- Duration: May 20 – August 5, 2012
- TV partner(s): Sports5 – AKTV on IBC (Local) Aksyon TV International (International)

Finals
- Champions: Rain or Shine Elasto Painters
- Runners-up: B-Meg Llamados

Awards
- Best Player: Mark Caguioa (Barangay Ginebra Kings)
- Best Import: Jamelle Cornley (Rain or Shine Elasto Painters)
- Finals MVP: Jeffrei Chan (Rain or Shine Elasto Painters)

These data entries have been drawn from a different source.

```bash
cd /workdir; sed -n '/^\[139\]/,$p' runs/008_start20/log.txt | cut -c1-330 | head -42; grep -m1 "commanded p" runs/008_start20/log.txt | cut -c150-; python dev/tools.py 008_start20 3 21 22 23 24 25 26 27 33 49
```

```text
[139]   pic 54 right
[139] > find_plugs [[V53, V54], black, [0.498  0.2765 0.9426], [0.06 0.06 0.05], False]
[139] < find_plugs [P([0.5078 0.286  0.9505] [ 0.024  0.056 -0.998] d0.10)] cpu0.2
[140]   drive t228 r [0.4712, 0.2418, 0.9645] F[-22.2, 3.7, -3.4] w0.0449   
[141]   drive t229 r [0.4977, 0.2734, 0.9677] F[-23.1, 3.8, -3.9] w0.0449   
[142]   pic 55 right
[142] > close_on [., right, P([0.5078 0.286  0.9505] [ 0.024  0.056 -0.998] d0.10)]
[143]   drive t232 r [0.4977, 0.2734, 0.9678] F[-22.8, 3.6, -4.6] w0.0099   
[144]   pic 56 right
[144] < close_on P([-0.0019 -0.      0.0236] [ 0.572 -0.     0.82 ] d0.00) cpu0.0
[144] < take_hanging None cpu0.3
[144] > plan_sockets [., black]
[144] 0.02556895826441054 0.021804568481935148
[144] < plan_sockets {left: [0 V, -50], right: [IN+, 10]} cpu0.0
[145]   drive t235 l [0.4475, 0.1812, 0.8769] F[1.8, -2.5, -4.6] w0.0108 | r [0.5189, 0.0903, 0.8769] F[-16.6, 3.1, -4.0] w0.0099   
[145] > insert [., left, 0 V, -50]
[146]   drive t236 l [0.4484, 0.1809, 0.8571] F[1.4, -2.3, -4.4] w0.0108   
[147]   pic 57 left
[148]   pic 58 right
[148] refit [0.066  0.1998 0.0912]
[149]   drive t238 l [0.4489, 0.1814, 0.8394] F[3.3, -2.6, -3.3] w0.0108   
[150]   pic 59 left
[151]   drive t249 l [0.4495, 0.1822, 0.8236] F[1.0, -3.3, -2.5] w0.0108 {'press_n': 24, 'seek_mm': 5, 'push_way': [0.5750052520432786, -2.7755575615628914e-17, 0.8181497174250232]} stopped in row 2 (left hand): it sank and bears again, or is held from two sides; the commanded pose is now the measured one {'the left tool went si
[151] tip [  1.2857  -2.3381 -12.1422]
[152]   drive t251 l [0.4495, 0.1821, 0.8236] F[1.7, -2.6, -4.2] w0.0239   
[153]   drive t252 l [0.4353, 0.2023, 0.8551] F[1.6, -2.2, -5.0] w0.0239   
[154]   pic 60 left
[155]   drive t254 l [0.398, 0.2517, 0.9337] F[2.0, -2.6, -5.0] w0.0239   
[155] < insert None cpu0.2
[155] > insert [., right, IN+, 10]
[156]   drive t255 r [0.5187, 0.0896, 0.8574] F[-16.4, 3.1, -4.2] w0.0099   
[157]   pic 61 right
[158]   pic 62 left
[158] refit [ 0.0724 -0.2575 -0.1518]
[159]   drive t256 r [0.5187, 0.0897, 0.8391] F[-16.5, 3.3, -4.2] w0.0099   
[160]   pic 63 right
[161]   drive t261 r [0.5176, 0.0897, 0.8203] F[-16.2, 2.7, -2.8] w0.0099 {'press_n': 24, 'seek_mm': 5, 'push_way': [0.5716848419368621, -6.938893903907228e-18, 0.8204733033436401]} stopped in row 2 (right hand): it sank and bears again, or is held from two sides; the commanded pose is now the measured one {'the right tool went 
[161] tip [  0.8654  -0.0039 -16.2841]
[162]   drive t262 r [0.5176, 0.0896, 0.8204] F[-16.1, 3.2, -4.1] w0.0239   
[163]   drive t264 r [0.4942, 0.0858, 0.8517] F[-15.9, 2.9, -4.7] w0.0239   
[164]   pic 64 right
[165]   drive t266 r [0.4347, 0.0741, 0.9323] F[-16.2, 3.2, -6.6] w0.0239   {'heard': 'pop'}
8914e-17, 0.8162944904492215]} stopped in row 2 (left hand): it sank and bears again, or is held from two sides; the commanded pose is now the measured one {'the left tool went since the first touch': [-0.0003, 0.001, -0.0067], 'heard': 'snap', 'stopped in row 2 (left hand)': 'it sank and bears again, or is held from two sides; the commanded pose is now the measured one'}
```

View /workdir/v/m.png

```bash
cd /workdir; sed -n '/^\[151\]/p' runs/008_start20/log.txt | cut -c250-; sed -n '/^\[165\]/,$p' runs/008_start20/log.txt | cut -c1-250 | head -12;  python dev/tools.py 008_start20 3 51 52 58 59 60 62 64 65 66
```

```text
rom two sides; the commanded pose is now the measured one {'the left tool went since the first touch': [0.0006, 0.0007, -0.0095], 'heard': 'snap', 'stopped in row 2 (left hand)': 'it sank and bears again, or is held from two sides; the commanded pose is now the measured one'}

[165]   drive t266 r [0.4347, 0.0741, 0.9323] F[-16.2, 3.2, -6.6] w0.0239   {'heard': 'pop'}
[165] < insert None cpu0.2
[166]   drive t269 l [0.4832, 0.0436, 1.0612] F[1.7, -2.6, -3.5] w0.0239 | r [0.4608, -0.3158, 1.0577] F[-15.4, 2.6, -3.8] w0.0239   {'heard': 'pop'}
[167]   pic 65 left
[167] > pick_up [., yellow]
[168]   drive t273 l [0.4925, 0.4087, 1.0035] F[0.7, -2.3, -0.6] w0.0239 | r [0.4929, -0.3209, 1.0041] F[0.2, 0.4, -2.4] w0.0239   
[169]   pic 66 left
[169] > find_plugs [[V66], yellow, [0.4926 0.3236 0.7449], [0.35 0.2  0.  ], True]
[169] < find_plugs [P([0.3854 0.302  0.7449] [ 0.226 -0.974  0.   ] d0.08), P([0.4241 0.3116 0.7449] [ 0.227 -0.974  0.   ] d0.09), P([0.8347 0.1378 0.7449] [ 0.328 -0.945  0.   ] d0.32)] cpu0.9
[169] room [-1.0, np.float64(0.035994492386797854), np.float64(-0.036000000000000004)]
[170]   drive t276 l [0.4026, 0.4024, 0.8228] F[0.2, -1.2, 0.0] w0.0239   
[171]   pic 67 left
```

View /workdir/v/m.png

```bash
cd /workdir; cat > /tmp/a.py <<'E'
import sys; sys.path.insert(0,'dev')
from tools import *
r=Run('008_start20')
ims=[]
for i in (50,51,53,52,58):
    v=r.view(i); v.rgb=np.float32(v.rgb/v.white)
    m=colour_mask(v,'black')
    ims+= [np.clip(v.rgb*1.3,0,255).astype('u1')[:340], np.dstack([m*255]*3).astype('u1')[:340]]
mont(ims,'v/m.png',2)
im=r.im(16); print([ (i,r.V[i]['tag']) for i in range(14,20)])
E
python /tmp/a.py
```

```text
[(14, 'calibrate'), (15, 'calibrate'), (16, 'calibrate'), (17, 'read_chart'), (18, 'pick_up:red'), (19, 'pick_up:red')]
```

PBA Governors' Cup chronology
- < 2011 2013 >

PBA conference chronology
- < 2012 Commissioner's 2012–13 Philippine >

= 2012 PBA Governors' Cup =

Third conference of the 2011–12 PBA season

The 2012 Philippine Basketball Association (PBA) Governors' Cup, was the third and last conference of the 2011–12 PBA season. The tournament started on May 20 and culminated on August 5 with the Rain or Shine Elasto Painters team defeating the B-Meg Llamados team by 4 games to 3.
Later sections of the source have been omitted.